Exactly half a life, I thought, my skin going cold despite the hot water pattering down.

I had to get out of here!

“Dory!”

The sharpness of the tone suddenly snapped me back, and I looked dizzily up at a wet master vampire, water dripping off his now dark brown hair, and more drops trembling on his brows and lashes. Louis-Cesare clothed and dry was stunning. Louis-Cesare naked and wet could have stopped traffic for a forty-mile stretch. But my panic didn’t seem to care.

“What is wrong?” he demanded, somehow holding on to me, despite my current, soapy state.

“I told you! I don’t remember, and Dorina—” I stopped to stare around some more, like I expected to find her hanging off the ceiling or something. Like a bat.

I was losing it.

“She isn’t here,” Louis-Cesare told me, the wrinkle a full-on frown now.

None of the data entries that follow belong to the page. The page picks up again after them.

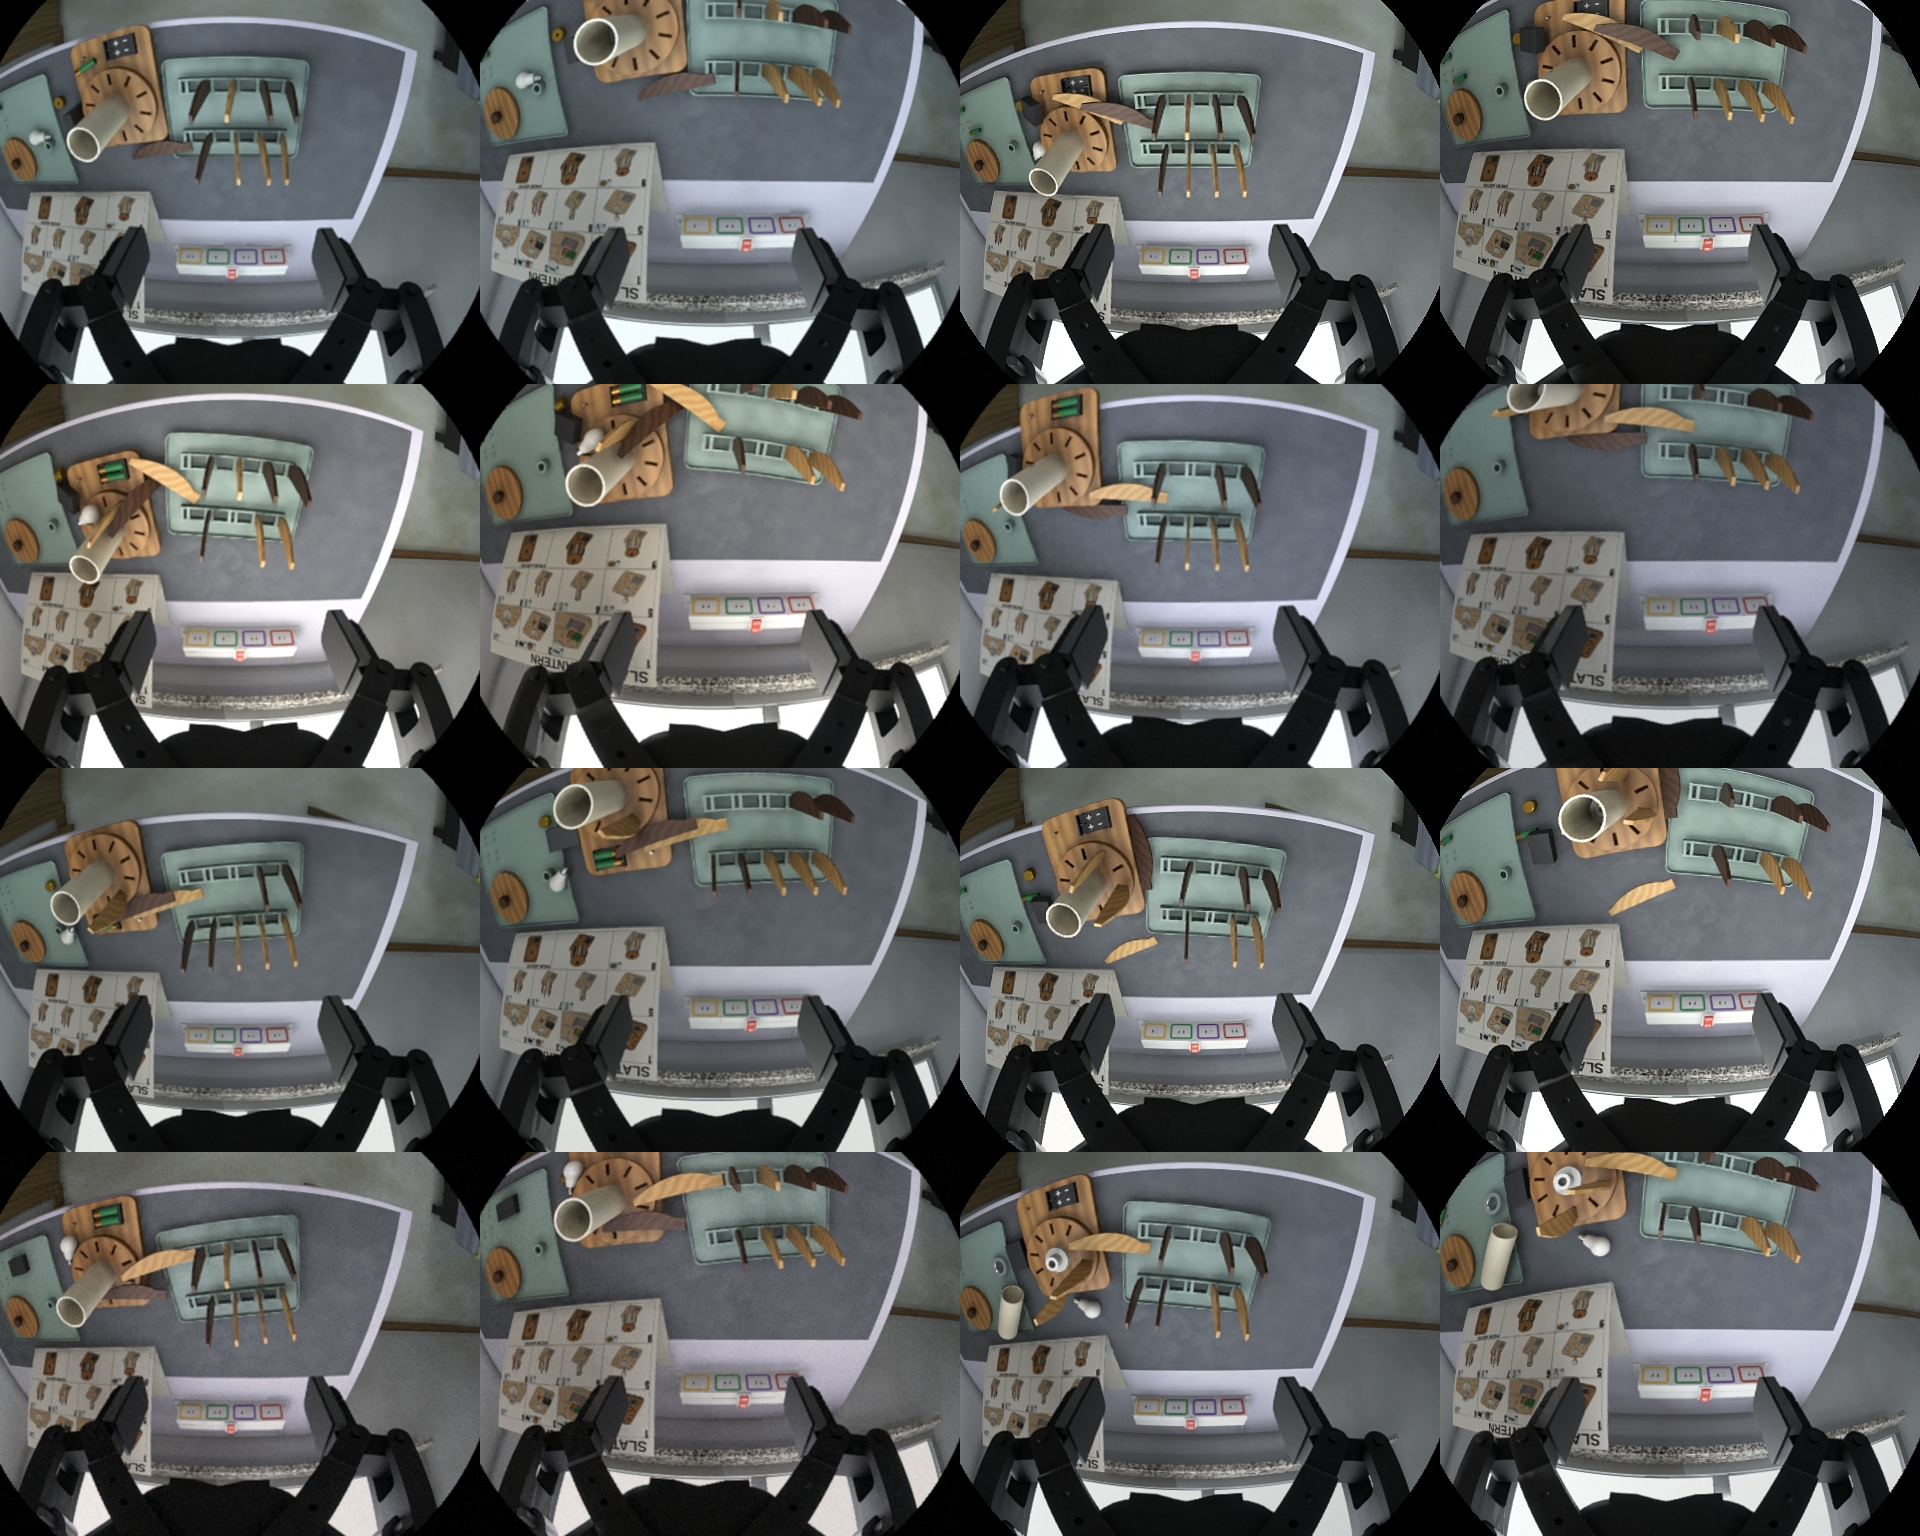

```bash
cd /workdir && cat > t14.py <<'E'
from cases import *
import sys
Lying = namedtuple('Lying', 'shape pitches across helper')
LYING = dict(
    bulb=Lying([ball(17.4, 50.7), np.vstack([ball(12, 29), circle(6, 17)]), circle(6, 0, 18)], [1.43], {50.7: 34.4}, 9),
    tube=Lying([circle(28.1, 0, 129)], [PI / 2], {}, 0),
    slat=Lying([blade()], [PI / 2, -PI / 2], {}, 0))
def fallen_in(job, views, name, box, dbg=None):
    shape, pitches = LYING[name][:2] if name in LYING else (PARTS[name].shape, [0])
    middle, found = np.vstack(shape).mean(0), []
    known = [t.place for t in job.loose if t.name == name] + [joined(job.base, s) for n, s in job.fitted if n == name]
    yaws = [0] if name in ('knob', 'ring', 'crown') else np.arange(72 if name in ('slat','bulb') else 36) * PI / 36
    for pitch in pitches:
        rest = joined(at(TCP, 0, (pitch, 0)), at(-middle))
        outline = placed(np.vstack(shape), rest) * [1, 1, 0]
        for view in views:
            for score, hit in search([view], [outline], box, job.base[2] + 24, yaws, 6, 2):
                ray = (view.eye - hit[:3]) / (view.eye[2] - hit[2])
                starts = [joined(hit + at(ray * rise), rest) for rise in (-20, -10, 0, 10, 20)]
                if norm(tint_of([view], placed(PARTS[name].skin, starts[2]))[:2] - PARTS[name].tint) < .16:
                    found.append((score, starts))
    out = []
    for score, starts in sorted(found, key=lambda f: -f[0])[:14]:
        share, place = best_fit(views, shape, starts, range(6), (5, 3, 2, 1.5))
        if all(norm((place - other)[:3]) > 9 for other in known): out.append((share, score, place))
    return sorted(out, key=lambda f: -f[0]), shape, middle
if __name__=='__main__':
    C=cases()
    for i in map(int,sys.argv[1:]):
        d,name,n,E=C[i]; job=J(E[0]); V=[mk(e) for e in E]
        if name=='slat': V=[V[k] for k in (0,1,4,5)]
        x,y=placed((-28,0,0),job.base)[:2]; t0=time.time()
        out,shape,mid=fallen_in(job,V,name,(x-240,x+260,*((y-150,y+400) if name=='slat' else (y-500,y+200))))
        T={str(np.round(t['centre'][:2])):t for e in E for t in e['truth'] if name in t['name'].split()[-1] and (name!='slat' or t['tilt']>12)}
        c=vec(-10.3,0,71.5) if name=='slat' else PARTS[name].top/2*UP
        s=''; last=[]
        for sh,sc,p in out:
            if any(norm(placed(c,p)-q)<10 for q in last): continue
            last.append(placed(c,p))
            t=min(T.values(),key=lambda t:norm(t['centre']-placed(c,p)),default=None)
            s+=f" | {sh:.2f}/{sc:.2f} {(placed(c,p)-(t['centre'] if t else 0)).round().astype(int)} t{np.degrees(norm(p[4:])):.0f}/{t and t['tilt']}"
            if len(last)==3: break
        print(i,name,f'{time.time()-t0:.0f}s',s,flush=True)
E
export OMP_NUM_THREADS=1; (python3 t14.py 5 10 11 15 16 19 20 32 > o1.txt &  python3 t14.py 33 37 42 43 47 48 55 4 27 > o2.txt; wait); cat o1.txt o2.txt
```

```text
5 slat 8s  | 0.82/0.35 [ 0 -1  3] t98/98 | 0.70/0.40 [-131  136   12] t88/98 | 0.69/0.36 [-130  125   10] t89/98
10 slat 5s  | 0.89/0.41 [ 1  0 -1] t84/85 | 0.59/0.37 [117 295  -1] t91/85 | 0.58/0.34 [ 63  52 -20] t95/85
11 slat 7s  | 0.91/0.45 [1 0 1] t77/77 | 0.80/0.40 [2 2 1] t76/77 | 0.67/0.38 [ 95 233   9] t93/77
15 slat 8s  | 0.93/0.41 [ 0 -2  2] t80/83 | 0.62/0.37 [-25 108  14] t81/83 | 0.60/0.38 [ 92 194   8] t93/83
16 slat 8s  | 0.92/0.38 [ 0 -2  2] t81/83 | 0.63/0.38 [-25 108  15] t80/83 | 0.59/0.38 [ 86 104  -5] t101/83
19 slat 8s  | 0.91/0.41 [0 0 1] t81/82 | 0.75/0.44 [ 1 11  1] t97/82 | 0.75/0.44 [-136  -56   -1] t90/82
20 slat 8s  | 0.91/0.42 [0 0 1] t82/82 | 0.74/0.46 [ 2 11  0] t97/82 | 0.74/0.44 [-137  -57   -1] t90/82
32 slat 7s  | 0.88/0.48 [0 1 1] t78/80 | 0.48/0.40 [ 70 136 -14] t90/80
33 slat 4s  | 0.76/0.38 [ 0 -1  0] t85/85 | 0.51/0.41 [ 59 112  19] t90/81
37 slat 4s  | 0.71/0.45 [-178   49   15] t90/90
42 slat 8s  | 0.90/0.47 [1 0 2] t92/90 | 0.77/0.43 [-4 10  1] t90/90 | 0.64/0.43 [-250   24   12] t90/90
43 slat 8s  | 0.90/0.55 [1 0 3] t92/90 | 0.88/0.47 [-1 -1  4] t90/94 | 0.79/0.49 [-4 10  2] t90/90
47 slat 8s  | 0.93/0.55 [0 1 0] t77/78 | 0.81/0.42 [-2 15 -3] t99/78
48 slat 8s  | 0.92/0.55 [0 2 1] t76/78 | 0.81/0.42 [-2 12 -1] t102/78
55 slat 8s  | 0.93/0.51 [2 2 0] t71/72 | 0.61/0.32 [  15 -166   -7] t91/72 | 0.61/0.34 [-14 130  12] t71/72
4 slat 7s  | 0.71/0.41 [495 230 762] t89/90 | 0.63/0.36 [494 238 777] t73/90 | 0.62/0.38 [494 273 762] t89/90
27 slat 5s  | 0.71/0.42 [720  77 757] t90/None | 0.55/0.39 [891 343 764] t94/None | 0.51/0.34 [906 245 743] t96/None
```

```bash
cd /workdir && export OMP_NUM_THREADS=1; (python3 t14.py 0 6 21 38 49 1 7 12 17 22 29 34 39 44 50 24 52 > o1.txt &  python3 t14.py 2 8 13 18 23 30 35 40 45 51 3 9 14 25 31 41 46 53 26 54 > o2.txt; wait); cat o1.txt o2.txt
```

“Well, she was a minute ago!”

“She wasn’t—”

“And how would you know?” I snarled, because he didn’t get it. I’d been told I was mad my whole life, but most of the time, it hadn’t felt like it. Most of the time, I’d moved through society—a lot of them—perfectly fine. I talked to people, I contracted work, I handled my shit.

Except when she showed up.

But even that hadn’t been so bad—okay, that was a lie; it had been fucking terrifying—but at least there were rules. Ones I’d learned to understand, to respect, to keep the scary thing inside me pacified and absent. It hadn’t been a perfect system, but it had worked.

Until now.

Because this wasn’t the rule, this wasn’t even close to the rule. I didn’t go around just losing fifteen minutes! Not with no threat in sight and when I wasn’t stressed, when I was the opposite of stressed—happy and warm and clueless, because of course the rules had changed.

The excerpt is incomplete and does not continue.